Article 9 read as follows:

"Gentlemen distinguished for public service or eminent in commerce, industry or manufacture or otherwise interested in the aims and objects of the Chamber may be elected as honorary members by a general meeting of the Chamber...."

Section 36(2) refers to association of employers. That necessarily means that it cannot be an association of persons who are not employers or any association where non-employers can become members. This association of employers contemplates a trade union of employers. When the Legislature permits an association of employers to represent the cause of a member-employer, it implies that the association must be of persons interested in safeguarding and defending the claims of member- employers. Whether such association is of workmen or of employers, the main feature of such association is collective bargaining; and such association should consist of members with community of interest in the matter of employment forming of coherent union and competent to speak or make agreement for its own side.
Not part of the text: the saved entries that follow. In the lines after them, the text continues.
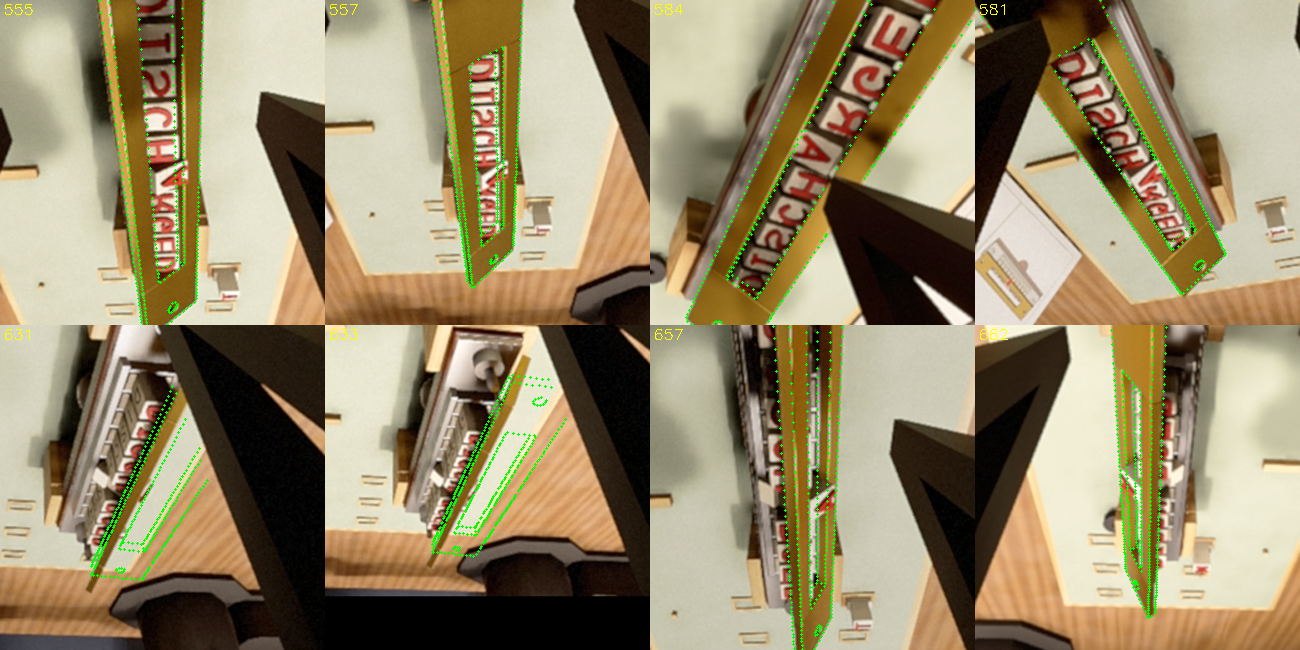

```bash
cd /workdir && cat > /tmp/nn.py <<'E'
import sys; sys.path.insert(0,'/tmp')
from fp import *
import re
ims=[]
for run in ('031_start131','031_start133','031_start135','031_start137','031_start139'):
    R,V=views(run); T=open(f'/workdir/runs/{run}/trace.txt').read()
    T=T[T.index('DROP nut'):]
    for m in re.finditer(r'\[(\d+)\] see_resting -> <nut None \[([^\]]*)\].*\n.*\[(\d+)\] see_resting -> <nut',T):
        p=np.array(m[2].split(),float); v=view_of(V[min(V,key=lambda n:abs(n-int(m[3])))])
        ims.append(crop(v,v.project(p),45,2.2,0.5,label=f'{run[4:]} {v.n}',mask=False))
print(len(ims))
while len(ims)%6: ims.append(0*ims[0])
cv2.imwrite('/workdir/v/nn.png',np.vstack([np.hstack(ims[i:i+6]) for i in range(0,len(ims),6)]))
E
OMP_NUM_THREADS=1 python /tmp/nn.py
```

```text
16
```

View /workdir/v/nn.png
Since the representation contemplated by Section 36(1) or 36(2) is through another, the intention of the Legislature is to permit each side of the industry to combine under a registered trade union or recognised association to act with one mind in the interest of the respective union or association. In the present case, it is clearly shown that Southern Gujarat Chamber of Commerce and Industry cannot be said to be as association of employers and, therefore, an officer of that association cannot be permitted to represent a member of that association in a proceeding under the Industrial Disputes Act. Therefore, the Labour Court was not right in permitting Shri G.M. Vakil, as an officer of an association of employers, to represent the respondent-managment in the present proceedings. Hence, the order of the Labour ' Court is required to be quashed and set aside.

5. In the result, this petition succeeds and rule is made absolute by quashing and setting (aside) the impugned judgment and order permitting Shri G.M. Vakil to appear as an Advocate or representative of the first respondent. Rule is made absolute with costs. Since the recovery application is pending several years, the Labour Court is directed to expedite the hearing thereof and dispose it of within a period of six months.